22/08/2025
Victoria Solaris
En un monasterio de las montañas de Kyoto, vivía el maestro Zen Seijuro. Era un anciano de barba blanca y ojos serenos, famoso porque enseñaba más con sus silencios que con sus palabras.
Un día llegó un joven monje llamado Haru, impaciente por aprender. Apenas se inclinó, empezó a hablar:
—Maestro, he estudiado los sutras, he practicado la meditación, he repetido mantras, pero aún no siento paz. Mi mente sigue como un caballo desbocado. ¿Qué me falta?
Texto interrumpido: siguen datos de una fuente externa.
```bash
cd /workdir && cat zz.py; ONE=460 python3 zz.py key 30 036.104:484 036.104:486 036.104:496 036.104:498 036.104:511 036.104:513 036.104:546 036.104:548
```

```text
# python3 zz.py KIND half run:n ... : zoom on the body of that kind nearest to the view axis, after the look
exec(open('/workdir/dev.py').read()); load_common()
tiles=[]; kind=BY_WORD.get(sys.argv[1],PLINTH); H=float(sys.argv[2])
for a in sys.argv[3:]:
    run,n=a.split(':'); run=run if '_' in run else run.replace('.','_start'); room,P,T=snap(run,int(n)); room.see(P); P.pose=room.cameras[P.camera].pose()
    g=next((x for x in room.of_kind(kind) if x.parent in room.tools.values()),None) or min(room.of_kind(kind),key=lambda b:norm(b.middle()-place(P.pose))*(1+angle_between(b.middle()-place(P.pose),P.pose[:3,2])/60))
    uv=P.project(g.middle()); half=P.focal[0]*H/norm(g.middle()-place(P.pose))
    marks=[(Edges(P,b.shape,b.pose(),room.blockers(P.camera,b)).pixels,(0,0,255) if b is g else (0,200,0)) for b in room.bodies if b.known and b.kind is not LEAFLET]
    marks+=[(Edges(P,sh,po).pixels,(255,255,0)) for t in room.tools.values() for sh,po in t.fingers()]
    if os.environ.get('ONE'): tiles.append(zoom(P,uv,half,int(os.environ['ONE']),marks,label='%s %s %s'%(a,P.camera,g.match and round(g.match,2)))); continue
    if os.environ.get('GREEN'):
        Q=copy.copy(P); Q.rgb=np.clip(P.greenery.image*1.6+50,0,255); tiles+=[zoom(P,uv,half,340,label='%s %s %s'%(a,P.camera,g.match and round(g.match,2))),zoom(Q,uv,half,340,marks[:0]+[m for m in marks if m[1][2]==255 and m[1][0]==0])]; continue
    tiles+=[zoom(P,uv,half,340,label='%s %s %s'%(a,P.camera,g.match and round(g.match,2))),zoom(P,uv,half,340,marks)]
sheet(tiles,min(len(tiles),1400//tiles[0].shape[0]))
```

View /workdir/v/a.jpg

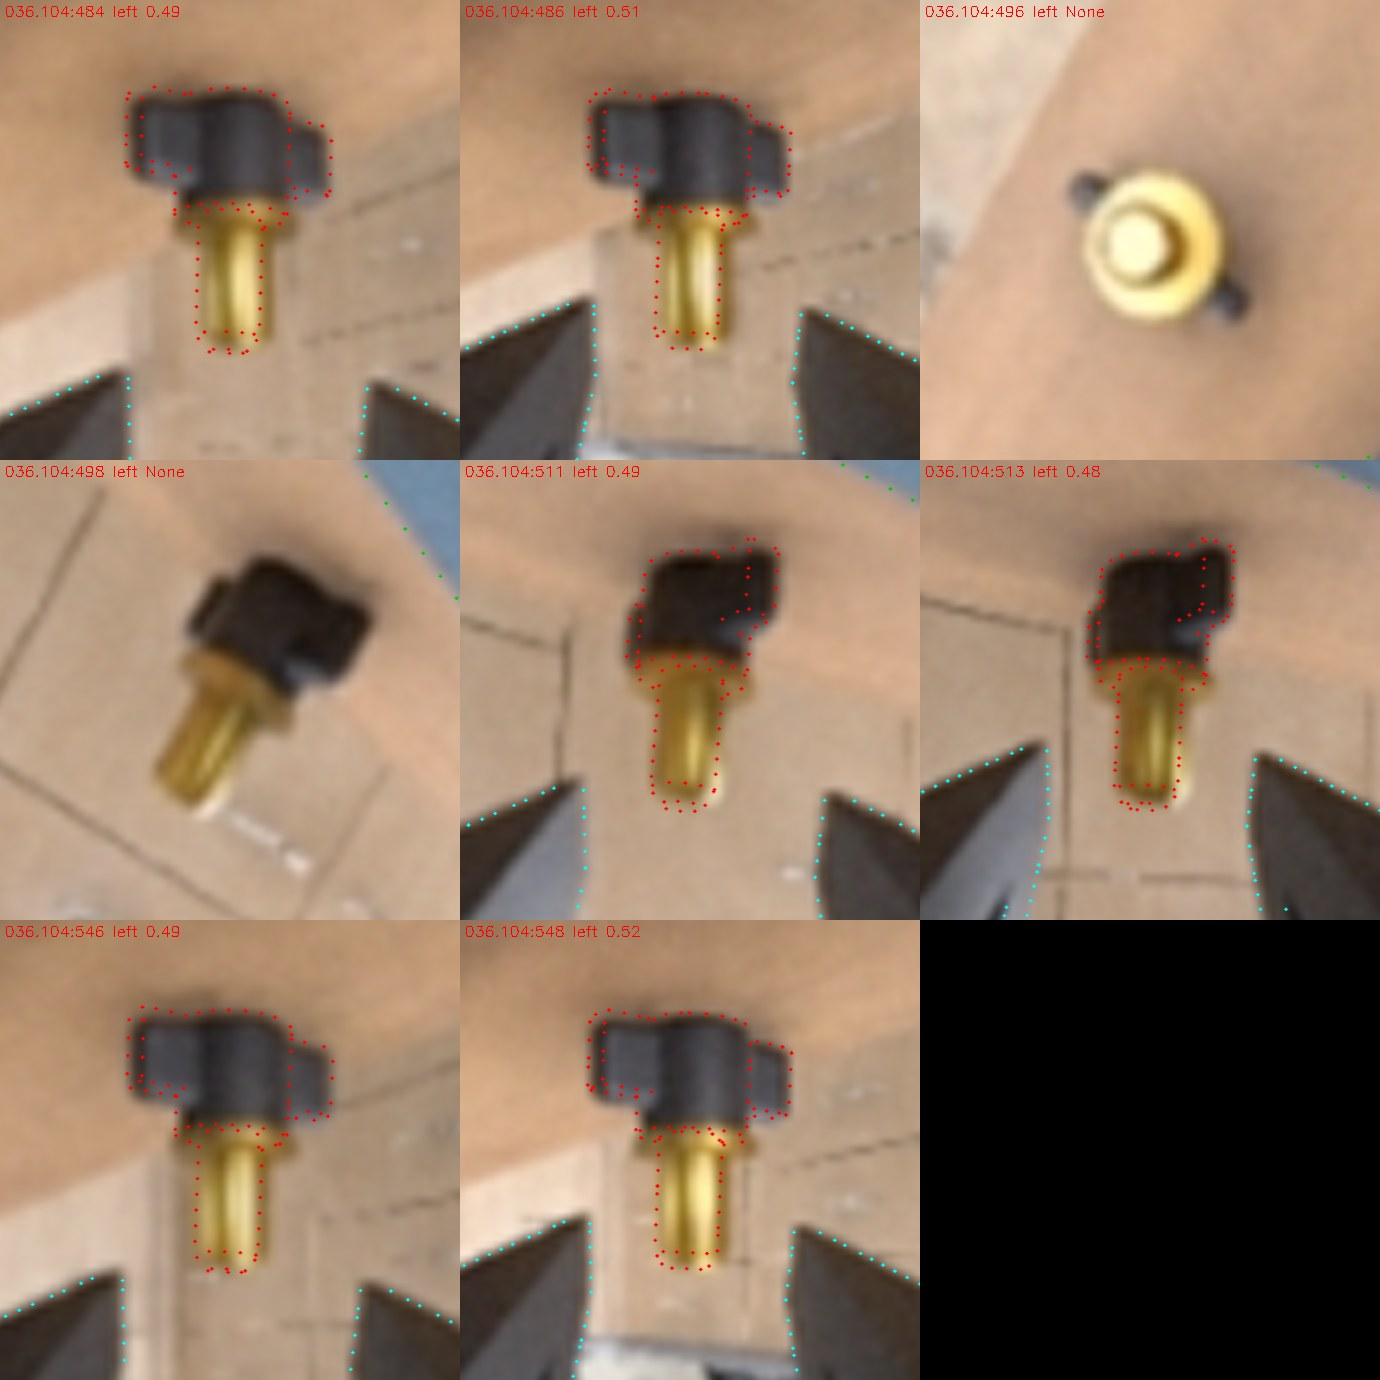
El maestro lo miró y, sin responder, se levantó. Caminó hacia un pequeño jardín interior donde había un estanque rodeado de piedras. Se sentó allí en silencio. Haru, confundido, lo siguió.
Pasaron unos minutos eternos en los que solo se escuchaba el viento entre los pinos y el canto lejano de un pájaro. Haru, inquieto, no pudo contenerse:
—Maestro, ¿no va a decirme nada?
Seijuro señaló el agua del estanque.
—Mira.
El joven se inclinó. El agua estaba turbia porque minutos antes él mismo había lanzado una piedra sin darse cuenta.
—¿Qué ves? —preguntó el maestro.
—Nada claro, solo ondulaciones.
Seijuro esperó en silencio. El viento cesó, el agua se calmó, y poco a poco el reflejo del cielo y los árboles apareció nítido.
—¿Y ahora? —preguntó de nuevo.
—Veo el cielo reflejado.
El anciano sonrió.
—Así es tu mente. Hablas, preguntas, corres, y todo se agita. Pero si guardas silencio, la verdad se refleja por sí sola.
Haru se sonrojó, comprendiendo la lección.
—¿Quiere decir que el silencio es la respuesta a todo?
—No a todo —corrigió el maestro—. Pero sin silencio no escucharás nada verdadero. Las palabras son como hojas secas: hacen ruido cuando el viento las mueve, pero el silencio es la raíz que sostiene al árbol.
El discípulo guardó silencio un instante, pero pronto volvió a hablar.
—Maestro, ¿cómo puedo aprender a callar mi mente si incluso cuando no hablo, dentro de mí todo grita?
Seijuro tomó una campana de bronce que estaba a su lado y la hizo sonar suavemente. El sonido puro vibró en el aire y luego se desvaneció.
—¿Escuchaste el final del sonido?
—Sí —respondió Haru.
—Ese momento es silencio. No es la ausencia de ruido, sino la presencia de todo lo que es. Entrénate en escucharlo, y tu mente aprenderá a descansar.
Haru cerró los ojos. Sintió el murmullo del viento, el crujido de la madera del templo, incluso su propia respiración. Por primera vez, no intentó pensar ni comprender: simplemente escuchó.
Después de un largo rato, abrió los ojos con lágrimas.
—Maestro, en el silencio me sentí más acompañado que nunca.
Seijuro asintió.
—Porque en el silencio te encontraste a ti mismo.
El joven respiró hondo.
—Entonces, ¿el silencio es el camino hacia la sabiduría?
—El silencio es el maestro —respondió Seijuro—. Yo solo soy un dedo que apunta hacia él.
Haru inclinó la cabeza con respeto. Comprendió que las respuestas que buscaba no estaban en los libros ni en las voces externas, sino en el espacio callado entre un pensamiento y otro.
Esa noche, en su celda, no encendió la lámpara ni abrió ningún texto. Se sentó frente a la ventana, escuchó la lluvia caer sobre el techo, y por primera vez en mucho tiempo, no sintió necesidad de preguntar nada más.